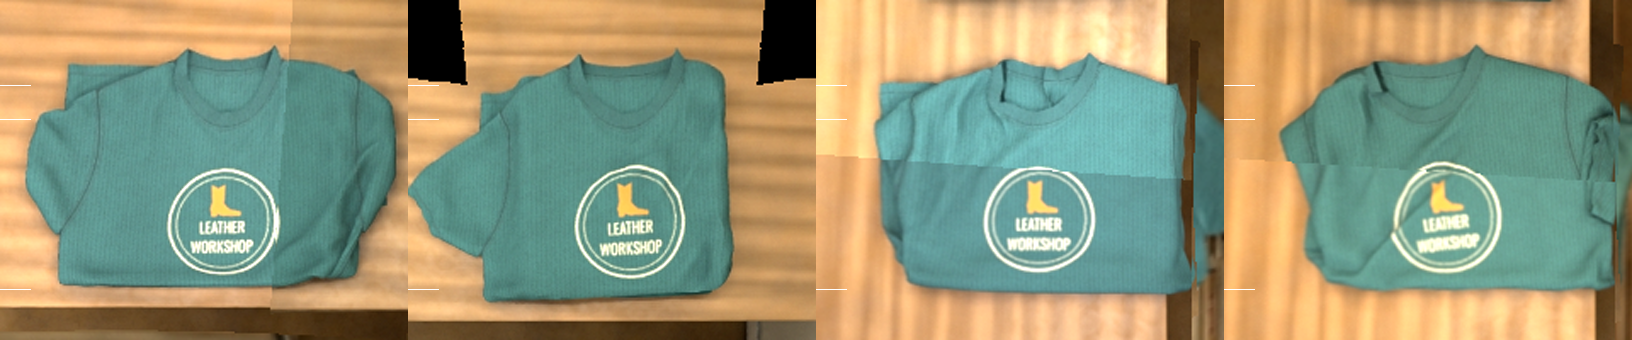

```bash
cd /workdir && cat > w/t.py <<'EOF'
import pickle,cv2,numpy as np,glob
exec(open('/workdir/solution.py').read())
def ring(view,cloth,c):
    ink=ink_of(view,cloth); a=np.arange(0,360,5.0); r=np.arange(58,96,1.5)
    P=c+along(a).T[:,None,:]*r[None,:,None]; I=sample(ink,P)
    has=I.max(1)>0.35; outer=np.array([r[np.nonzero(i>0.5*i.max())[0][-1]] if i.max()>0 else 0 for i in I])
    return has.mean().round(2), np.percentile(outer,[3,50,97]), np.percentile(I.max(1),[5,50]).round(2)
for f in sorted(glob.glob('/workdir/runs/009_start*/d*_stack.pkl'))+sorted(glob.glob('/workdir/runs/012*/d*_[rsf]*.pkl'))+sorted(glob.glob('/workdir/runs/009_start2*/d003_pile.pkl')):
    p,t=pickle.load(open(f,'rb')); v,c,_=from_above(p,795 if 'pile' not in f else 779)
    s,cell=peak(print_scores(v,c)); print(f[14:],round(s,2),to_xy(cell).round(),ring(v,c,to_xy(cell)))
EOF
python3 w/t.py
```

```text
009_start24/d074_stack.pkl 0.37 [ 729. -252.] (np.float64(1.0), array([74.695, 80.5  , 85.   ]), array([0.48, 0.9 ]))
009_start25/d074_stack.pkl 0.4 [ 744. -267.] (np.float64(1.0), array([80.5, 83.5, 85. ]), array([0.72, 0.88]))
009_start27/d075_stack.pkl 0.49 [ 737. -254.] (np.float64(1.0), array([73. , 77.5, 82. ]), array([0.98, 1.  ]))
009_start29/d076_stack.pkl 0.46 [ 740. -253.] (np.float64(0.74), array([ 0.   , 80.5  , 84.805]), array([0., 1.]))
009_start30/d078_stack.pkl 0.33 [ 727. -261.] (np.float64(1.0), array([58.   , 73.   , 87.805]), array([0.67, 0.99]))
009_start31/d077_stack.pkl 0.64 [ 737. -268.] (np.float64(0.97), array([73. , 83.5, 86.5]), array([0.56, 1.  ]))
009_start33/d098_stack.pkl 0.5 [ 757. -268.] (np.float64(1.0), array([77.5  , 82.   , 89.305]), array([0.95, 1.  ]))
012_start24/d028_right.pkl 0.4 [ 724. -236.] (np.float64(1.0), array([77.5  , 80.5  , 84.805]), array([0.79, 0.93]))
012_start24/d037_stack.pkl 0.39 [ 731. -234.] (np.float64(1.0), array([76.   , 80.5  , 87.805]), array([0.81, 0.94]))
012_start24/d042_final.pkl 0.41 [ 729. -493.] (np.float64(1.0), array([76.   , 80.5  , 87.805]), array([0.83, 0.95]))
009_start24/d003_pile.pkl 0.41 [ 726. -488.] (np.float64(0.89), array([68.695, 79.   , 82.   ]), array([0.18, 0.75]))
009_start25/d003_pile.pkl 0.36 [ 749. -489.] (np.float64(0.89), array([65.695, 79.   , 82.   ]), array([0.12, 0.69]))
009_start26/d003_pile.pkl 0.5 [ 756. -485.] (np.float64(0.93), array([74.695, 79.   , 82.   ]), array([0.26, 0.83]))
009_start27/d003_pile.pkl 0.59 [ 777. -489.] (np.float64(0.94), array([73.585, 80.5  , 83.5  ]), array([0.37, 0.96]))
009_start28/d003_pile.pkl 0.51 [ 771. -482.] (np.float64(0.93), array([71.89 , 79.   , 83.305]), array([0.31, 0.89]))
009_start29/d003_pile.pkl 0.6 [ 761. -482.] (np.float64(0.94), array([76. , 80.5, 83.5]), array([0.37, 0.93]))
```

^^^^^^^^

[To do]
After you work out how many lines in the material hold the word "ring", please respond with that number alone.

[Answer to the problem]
2